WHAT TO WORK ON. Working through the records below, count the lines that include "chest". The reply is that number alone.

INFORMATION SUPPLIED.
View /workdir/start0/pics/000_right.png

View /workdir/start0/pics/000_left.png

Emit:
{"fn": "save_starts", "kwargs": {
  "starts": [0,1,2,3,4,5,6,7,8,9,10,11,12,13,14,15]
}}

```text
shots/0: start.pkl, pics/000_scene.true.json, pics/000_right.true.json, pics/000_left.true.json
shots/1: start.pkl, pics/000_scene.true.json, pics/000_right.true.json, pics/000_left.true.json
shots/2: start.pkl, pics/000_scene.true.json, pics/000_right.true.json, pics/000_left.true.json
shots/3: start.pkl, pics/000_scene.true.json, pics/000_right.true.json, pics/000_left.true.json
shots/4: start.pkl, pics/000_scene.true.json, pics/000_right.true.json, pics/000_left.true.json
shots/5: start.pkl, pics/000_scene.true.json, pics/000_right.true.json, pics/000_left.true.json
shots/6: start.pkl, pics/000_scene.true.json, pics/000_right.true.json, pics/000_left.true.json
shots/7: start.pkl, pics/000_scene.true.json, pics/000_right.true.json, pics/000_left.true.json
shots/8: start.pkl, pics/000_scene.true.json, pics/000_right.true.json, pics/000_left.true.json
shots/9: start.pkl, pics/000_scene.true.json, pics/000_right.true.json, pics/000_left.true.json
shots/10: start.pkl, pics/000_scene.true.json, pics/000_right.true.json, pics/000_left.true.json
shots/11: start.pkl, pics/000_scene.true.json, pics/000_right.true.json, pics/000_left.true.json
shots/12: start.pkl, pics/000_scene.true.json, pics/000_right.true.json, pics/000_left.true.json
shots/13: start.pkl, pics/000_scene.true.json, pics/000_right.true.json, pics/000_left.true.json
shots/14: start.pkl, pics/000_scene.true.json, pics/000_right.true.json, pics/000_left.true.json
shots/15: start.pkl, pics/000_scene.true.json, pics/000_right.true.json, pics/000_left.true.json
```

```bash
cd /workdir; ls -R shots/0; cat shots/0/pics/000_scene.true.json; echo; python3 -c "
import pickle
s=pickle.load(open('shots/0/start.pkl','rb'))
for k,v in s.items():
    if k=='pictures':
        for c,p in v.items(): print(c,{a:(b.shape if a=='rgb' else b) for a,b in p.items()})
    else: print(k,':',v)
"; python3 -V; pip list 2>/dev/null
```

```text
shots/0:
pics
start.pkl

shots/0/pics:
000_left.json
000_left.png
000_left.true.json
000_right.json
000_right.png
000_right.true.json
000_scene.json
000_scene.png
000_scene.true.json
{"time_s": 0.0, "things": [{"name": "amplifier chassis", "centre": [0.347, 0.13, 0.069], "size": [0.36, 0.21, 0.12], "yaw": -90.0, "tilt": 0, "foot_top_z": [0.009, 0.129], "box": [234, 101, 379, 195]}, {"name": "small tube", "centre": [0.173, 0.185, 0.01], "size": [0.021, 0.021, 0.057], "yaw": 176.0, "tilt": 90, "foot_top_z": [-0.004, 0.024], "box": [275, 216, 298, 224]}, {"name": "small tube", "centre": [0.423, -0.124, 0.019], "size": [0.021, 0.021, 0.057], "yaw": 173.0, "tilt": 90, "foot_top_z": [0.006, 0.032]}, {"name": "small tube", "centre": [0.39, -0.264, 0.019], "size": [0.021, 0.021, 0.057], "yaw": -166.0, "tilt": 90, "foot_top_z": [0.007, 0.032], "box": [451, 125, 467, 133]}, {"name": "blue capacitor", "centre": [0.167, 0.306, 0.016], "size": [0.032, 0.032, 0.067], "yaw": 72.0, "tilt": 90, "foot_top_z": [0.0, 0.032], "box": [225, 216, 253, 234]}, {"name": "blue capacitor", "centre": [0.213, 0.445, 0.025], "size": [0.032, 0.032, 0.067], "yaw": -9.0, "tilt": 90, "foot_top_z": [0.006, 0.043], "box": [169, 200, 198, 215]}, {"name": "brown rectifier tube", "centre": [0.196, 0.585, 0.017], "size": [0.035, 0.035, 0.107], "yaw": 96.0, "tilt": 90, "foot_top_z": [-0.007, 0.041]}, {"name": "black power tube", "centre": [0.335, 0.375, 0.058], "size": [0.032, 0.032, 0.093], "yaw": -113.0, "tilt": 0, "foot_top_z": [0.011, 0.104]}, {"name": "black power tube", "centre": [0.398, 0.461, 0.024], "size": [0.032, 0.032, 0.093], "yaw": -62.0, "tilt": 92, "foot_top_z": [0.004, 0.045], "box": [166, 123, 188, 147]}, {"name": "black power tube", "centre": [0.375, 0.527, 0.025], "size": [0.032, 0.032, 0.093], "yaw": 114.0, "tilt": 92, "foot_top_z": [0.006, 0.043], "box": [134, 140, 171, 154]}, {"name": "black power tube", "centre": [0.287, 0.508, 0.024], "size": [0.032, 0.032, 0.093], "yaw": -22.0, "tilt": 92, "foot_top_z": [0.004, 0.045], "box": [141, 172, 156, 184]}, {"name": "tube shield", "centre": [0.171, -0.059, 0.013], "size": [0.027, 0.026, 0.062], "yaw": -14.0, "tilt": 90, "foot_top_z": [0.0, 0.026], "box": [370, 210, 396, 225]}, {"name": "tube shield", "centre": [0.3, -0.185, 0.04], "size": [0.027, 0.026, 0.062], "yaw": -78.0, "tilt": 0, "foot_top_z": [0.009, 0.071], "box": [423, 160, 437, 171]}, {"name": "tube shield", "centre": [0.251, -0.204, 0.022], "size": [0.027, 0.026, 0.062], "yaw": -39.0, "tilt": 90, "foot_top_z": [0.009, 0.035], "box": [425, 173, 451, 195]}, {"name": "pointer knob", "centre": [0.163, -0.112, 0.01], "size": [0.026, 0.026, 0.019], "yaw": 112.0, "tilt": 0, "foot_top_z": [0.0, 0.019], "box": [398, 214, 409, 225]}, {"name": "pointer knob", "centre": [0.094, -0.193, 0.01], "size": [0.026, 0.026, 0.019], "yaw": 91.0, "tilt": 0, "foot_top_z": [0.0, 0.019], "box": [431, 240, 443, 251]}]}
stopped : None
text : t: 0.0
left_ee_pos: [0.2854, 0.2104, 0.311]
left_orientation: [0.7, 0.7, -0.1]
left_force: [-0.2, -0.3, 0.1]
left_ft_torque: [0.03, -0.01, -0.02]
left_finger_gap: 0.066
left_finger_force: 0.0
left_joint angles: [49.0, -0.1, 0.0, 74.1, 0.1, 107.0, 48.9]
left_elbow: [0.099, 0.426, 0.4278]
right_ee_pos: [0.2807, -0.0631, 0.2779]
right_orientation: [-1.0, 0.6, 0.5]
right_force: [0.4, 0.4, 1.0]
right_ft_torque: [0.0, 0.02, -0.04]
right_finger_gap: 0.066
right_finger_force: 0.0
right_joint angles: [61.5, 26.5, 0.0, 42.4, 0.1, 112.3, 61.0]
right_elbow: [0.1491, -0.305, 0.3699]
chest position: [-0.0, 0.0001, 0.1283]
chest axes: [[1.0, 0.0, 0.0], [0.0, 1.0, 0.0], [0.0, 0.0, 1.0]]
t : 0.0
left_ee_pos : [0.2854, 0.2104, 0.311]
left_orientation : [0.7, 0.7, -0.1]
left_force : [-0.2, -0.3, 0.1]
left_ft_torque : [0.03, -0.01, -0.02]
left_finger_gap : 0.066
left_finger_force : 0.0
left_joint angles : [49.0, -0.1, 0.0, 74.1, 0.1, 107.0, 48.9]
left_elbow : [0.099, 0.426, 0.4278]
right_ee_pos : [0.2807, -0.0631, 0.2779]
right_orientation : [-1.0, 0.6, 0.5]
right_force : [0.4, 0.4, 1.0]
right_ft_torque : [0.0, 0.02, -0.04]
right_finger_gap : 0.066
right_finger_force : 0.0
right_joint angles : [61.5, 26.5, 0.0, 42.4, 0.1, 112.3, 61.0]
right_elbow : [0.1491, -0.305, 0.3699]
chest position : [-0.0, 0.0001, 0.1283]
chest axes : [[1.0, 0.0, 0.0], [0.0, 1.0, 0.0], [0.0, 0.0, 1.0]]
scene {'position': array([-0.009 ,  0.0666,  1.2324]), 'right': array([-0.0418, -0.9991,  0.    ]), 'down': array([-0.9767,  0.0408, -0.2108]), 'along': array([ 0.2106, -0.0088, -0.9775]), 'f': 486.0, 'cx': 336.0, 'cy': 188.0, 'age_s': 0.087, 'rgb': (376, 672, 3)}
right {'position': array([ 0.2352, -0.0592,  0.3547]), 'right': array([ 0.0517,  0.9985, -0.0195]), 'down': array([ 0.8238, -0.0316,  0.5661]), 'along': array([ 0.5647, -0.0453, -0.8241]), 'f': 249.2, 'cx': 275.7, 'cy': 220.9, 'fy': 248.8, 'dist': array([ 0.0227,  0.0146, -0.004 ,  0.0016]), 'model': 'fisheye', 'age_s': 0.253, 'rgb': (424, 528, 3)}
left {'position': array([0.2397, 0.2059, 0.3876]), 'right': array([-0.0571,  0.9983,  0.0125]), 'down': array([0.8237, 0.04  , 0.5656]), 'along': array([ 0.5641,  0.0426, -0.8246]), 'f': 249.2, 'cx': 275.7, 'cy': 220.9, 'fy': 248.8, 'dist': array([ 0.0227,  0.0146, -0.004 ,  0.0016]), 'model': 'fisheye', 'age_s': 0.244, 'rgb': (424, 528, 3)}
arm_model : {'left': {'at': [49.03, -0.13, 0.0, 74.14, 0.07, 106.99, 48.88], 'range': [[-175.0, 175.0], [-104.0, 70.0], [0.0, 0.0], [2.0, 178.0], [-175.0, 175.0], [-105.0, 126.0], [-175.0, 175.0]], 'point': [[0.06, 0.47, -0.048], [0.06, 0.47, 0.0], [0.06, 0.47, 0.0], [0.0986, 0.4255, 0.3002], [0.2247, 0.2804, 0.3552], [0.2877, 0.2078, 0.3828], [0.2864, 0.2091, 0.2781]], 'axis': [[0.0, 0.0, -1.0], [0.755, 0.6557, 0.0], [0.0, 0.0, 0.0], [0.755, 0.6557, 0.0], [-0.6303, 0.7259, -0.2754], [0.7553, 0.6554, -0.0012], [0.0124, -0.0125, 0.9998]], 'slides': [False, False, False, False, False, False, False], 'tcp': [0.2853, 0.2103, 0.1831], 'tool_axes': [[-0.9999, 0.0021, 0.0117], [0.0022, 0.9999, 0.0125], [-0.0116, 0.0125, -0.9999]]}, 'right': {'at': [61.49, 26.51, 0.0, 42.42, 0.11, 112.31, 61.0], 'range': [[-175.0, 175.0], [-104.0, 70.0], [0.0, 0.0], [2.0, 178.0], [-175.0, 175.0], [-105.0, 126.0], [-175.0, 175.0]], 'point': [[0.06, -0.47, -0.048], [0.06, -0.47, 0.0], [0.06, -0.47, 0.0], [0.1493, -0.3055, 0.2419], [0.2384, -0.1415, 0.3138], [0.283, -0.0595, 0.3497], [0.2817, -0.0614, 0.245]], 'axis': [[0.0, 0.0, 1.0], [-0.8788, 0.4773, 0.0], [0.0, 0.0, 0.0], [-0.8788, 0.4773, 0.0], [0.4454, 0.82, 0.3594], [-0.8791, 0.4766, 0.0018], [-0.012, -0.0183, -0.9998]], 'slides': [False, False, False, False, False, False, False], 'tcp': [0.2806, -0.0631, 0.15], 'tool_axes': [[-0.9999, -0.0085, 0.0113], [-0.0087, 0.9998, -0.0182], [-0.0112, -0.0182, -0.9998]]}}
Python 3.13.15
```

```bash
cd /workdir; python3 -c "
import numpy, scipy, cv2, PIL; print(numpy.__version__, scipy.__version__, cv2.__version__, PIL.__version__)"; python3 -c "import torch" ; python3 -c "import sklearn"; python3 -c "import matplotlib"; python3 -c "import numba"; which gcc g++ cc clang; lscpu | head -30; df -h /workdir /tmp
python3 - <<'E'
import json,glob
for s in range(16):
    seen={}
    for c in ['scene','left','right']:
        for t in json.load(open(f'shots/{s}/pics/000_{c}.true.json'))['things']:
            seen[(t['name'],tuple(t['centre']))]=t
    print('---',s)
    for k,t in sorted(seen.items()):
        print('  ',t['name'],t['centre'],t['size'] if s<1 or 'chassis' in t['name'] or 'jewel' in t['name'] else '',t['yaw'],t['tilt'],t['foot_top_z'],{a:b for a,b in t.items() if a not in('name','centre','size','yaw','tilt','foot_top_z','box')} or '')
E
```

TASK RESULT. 4